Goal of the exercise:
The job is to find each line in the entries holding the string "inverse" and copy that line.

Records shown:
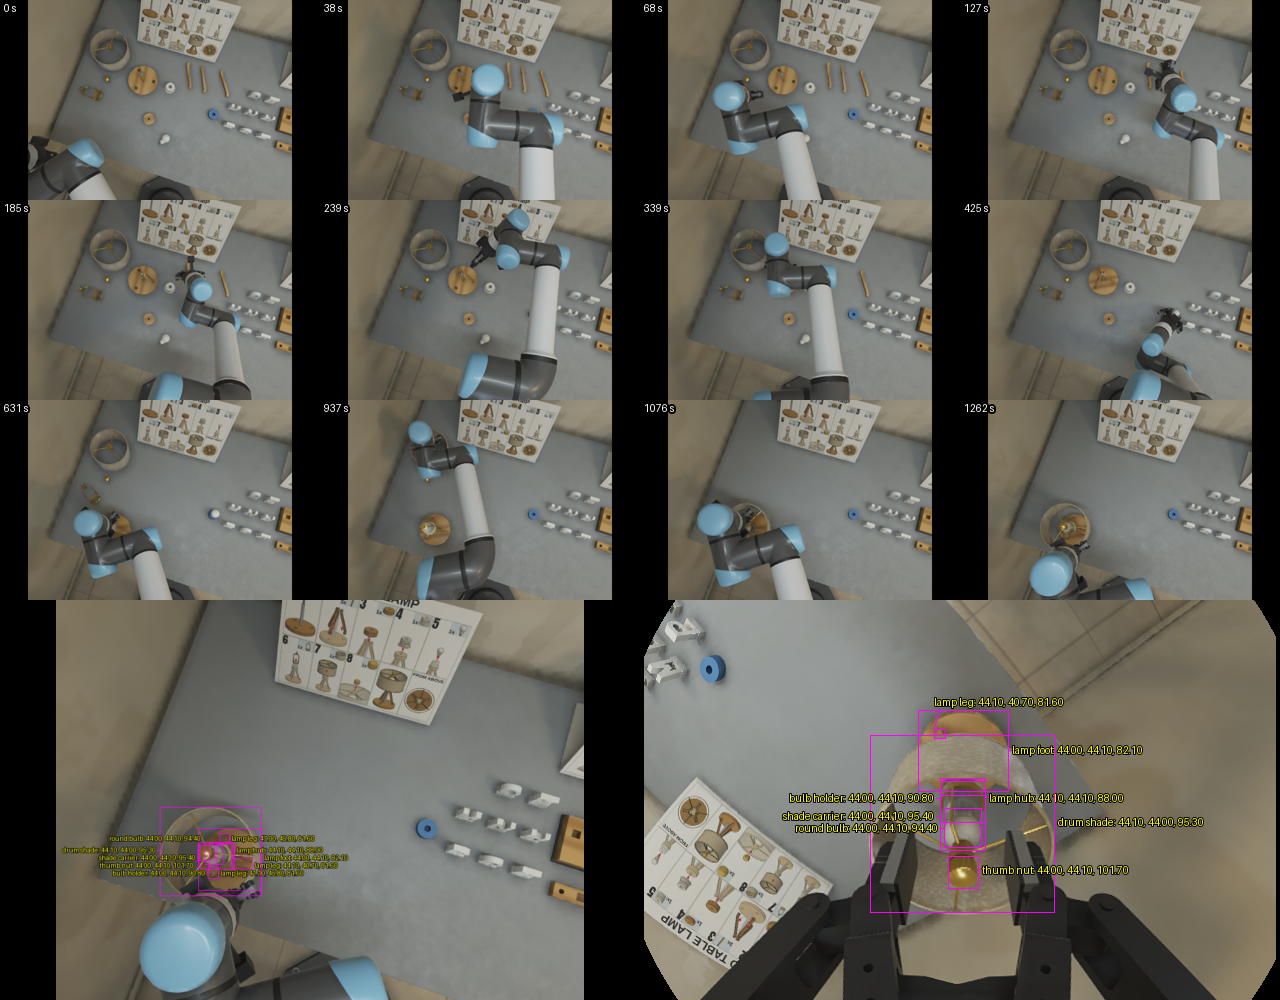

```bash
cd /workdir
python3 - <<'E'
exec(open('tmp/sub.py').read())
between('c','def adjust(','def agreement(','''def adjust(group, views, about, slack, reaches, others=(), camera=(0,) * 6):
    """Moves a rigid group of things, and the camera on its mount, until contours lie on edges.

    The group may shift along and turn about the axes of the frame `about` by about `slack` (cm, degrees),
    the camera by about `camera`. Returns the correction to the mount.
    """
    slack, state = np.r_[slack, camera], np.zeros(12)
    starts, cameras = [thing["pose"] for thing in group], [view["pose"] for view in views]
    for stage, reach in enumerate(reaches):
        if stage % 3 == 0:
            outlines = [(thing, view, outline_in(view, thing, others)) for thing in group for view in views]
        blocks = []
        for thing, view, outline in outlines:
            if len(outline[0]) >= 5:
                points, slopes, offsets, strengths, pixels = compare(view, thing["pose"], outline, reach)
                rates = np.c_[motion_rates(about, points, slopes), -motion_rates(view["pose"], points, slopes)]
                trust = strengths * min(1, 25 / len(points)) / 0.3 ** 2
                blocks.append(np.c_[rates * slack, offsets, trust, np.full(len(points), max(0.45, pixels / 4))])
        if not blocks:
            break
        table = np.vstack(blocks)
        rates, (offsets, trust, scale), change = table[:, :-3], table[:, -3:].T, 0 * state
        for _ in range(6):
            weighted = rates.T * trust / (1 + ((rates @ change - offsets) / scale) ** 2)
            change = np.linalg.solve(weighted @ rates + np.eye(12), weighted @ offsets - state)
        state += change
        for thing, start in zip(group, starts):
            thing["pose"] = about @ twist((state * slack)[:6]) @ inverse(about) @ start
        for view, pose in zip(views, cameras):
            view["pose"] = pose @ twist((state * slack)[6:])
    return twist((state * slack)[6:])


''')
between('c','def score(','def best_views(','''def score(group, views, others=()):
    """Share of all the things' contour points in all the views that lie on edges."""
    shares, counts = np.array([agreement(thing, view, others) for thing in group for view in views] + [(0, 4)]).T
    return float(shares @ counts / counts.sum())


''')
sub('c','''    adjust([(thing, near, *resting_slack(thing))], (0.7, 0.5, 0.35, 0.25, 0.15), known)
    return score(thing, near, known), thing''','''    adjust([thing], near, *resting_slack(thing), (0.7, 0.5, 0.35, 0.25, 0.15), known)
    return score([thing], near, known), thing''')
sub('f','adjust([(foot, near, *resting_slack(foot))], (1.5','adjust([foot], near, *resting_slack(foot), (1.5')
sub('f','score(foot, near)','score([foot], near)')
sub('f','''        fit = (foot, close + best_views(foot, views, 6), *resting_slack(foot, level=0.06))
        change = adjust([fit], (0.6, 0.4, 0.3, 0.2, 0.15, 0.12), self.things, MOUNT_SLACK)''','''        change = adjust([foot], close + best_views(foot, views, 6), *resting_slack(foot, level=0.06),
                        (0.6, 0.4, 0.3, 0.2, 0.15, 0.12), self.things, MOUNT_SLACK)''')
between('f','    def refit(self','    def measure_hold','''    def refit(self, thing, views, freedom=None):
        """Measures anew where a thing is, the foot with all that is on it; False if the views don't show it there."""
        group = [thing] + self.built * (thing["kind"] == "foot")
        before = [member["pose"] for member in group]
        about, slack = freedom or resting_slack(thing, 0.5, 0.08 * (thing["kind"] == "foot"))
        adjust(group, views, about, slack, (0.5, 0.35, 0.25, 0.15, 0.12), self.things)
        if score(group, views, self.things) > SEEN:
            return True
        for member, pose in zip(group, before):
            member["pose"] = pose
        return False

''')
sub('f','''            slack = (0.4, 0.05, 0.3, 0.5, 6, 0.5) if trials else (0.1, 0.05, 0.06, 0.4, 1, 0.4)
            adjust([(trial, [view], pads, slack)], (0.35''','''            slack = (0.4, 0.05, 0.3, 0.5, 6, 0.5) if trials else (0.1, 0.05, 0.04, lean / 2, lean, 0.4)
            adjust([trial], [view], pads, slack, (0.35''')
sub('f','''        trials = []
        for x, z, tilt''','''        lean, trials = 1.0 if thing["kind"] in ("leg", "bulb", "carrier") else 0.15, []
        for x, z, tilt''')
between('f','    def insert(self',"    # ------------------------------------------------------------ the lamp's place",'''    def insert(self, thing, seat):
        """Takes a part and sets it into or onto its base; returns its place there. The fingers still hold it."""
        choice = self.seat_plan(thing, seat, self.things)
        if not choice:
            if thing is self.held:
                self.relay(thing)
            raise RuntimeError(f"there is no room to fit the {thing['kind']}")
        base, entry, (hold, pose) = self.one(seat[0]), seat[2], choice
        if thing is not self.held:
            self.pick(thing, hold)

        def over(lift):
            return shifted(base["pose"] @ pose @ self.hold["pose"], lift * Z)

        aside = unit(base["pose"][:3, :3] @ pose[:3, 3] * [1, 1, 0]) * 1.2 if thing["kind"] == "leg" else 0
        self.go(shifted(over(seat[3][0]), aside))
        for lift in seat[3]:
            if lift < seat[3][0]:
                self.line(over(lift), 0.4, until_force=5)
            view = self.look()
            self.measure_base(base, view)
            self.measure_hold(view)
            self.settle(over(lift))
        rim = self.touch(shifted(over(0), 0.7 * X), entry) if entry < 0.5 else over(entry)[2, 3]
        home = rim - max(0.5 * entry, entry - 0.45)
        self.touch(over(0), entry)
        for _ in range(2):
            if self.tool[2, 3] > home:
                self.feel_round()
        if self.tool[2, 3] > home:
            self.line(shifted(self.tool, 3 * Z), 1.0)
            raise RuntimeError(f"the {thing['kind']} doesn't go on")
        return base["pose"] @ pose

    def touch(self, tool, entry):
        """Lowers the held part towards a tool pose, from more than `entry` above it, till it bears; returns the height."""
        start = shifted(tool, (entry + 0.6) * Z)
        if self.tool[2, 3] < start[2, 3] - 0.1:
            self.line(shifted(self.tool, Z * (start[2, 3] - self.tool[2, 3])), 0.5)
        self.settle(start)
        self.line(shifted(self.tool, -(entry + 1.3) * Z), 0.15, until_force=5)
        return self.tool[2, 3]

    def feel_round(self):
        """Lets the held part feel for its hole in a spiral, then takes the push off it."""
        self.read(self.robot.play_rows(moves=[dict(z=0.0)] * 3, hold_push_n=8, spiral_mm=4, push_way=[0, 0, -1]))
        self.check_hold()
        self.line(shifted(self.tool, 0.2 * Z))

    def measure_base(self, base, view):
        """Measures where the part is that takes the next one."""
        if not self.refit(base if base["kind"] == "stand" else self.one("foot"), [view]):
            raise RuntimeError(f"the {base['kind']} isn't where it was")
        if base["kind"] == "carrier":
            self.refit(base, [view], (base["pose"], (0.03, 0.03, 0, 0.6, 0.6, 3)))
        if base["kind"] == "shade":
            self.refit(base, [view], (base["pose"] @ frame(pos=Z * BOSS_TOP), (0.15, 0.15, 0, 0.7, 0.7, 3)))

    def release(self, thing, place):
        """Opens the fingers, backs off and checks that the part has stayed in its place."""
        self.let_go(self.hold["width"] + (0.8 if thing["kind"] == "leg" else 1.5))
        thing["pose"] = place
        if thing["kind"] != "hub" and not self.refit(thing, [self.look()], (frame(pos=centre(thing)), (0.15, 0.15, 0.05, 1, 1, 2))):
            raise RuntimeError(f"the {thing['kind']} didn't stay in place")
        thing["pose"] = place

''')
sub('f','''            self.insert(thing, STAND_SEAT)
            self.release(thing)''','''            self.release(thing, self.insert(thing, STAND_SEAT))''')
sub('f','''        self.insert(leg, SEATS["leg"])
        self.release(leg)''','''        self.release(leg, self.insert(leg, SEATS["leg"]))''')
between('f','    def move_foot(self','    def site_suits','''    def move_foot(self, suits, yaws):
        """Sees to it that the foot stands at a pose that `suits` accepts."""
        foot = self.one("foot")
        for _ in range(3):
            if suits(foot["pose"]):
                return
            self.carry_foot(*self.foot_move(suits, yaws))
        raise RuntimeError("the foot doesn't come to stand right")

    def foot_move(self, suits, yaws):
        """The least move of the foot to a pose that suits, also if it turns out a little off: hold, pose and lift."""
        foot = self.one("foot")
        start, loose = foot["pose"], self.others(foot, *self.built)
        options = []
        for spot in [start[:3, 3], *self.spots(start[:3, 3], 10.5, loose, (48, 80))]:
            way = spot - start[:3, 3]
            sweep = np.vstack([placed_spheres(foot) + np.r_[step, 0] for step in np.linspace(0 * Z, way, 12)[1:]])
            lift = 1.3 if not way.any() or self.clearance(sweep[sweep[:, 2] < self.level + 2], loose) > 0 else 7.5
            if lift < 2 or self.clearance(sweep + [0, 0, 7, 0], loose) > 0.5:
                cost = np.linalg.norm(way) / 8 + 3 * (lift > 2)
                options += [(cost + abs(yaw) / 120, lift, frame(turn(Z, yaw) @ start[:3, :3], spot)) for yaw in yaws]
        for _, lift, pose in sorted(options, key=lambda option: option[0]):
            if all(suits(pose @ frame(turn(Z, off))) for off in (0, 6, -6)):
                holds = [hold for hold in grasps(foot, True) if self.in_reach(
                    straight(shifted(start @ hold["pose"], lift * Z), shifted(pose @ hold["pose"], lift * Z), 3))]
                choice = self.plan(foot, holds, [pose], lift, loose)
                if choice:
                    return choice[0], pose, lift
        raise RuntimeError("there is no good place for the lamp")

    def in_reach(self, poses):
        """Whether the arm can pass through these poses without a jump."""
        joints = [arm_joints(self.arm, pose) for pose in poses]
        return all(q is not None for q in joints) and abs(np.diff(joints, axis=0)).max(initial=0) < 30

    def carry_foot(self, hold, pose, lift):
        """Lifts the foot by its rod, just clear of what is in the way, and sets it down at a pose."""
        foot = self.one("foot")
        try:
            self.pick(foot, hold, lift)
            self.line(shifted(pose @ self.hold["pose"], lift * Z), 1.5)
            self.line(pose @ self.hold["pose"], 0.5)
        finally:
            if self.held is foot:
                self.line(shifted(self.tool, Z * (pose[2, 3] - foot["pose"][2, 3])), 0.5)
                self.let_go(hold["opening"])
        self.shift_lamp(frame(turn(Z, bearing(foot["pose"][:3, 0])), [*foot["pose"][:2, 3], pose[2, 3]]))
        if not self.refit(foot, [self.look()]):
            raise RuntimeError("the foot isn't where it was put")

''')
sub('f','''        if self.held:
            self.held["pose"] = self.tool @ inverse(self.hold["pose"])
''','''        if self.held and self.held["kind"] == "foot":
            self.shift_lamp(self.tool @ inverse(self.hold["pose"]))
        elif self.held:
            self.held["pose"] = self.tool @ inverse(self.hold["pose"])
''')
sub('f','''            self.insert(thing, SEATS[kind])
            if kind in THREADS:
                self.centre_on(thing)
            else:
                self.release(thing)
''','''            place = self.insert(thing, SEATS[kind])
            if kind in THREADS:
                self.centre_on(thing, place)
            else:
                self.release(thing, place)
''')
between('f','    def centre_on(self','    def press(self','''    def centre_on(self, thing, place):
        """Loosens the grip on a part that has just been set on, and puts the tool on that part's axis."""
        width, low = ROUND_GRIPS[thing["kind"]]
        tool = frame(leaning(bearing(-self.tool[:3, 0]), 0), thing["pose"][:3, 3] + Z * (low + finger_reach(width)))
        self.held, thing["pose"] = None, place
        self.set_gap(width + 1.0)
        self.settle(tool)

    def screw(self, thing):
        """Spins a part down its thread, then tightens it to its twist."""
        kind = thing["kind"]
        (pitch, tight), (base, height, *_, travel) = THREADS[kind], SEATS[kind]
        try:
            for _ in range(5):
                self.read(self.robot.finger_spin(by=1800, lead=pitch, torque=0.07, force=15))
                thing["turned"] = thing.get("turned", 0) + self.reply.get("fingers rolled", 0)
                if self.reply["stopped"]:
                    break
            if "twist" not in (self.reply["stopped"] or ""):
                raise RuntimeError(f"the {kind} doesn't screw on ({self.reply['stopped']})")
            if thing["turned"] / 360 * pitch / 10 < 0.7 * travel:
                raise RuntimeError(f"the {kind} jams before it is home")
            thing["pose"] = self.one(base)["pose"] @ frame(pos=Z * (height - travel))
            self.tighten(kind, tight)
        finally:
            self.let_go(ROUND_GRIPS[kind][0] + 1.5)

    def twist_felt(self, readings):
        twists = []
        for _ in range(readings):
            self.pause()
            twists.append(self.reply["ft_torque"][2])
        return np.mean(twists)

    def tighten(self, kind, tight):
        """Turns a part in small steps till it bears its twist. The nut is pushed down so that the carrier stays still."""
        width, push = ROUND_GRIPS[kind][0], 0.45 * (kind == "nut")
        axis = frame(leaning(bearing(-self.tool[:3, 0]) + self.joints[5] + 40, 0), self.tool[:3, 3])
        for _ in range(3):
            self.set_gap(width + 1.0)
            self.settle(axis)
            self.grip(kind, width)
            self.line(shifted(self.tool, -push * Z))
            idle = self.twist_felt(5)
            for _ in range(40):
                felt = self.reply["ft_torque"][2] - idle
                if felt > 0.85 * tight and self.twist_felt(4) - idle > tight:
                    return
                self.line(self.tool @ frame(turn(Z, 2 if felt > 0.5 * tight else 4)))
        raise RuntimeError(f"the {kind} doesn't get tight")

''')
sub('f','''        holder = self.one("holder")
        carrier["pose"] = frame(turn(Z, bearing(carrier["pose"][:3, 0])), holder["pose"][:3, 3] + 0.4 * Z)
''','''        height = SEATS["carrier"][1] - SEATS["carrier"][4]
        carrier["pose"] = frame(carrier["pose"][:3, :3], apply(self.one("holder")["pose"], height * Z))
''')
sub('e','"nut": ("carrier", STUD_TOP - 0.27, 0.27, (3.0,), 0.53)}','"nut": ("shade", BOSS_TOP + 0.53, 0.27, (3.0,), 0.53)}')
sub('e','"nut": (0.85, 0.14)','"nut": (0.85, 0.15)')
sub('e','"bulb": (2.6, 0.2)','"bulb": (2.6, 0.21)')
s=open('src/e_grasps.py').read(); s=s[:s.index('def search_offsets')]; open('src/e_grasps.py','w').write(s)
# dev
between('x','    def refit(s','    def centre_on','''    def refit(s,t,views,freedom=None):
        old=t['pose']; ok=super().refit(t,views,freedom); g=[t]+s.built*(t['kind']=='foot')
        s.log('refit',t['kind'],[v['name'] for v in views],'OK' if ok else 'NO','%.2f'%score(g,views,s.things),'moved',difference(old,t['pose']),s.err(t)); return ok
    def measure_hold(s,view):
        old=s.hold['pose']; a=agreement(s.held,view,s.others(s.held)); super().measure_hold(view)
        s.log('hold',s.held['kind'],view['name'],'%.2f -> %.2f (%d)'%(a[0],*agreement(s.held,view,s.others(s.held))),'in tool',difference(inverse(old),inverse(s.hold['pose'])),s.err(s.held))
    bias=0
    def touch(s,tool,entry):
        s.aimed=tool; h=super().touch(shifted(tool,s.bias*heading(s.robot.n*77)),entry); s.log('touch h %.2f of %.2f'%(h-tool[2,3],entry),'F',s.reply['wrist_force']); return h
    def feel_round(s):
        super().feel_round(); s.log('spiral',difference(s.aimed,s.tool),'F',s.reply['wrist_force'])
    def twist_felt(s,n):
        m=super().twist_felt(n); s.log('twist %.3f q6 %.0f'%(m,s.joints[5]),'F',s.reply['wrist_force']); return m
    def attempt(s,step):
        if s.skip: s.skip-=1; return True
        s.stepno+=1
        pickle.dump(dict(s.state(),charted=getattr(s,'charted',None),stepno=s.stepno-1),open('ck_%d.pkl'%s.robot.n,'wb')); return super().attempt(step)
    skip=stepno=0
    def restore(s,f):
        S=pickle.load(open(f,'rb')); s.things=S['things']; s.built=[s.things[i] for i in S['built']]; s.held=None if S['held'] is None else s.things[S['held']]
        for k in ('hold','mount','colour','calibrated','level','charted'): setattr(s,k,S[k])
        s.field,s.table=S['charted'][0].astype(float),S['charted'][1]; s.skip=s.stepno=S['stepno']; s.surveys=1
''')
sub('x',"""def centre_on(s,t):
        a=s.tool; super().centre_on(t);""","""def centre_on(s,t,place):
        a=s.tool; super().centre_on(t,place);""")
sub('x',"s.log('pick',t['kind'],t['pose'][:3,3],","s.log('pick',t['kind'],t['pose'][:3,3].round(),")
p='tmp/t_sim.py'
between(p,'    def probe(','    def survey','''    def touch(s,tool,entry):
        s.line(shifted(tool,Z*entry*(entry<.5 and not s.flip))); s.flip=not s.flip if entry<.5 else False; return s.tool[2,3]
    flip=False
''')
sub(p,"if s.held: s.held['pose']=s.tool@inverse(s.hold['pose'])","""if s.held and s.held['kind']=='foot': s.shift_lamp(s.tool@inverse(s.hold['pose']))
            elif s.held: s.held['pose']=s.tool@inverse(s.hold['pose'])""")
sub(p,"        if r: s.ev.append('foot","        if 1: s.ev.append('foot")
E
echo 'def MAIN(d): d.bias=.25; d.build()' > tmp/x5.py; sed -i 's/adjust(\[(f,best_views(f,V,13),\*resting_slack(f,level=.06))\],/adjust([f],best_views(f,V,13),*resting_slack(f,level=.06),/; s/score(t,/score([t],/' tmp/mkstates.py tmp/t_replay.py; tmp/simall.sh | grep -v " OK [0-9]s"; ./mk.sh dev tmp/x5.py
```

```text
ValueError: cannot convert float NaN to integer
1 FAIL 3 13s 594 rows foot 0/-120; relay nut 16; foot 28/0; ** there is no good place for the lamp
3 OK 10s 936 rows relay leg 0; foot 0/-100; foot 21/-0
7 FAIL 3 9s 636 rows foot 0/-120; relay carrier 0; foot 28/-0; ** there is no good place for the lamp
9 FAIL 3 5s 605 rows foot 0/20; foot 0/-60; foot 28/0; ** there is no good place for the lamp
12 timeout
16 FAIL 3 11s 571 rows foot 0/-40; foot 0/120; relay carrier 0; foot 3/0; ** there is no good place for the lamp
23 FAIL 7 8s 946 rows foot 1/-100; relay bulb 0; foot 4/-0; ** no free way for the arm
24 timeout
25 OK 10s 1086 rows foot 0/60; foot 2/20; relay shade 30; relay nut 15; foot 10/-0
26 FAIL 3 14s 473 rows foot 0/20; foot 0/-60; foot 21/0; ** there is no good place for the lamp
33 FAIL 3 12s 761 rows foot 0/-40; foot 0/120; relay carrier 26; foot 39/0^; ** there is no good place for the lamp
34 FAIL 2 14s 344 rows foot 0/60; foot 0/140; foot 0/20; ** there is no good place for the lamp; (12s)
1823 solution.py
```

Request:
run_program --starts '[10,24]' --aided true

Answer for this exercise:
            thing["pose"] = about @ twist((state * slack)[:6]) @ inverse(about) @ start
            self.held["pose"] = self.tool @ inverse(self.hold["pose"])
            self.shift_lamp(self.tool @ inverse(self.hold["pose"]))
            self.held["pose"] = self.tool @ inverse(self.hold["pose"])
        s.log('hold',s.held['kind'],view['name'],'%.2f -> %.2f (%d)'%(a[0],*agreement(s.held,view,s.others(s.held))),'in tool',difference(inverse(old),inverse(s.hold['pose'])),s.err(s.held))
sub(p,"if s.held: s.held['pose']=s.tool@inverse(s.hold['pose'])","""if s.held and s.held['kind']=='foot': s.shift_lamp(s.tool@inverse(s.hold['pose']))
            elif s.held: s.held['pose']=s.tool@inverse(s.hold['pose'])""")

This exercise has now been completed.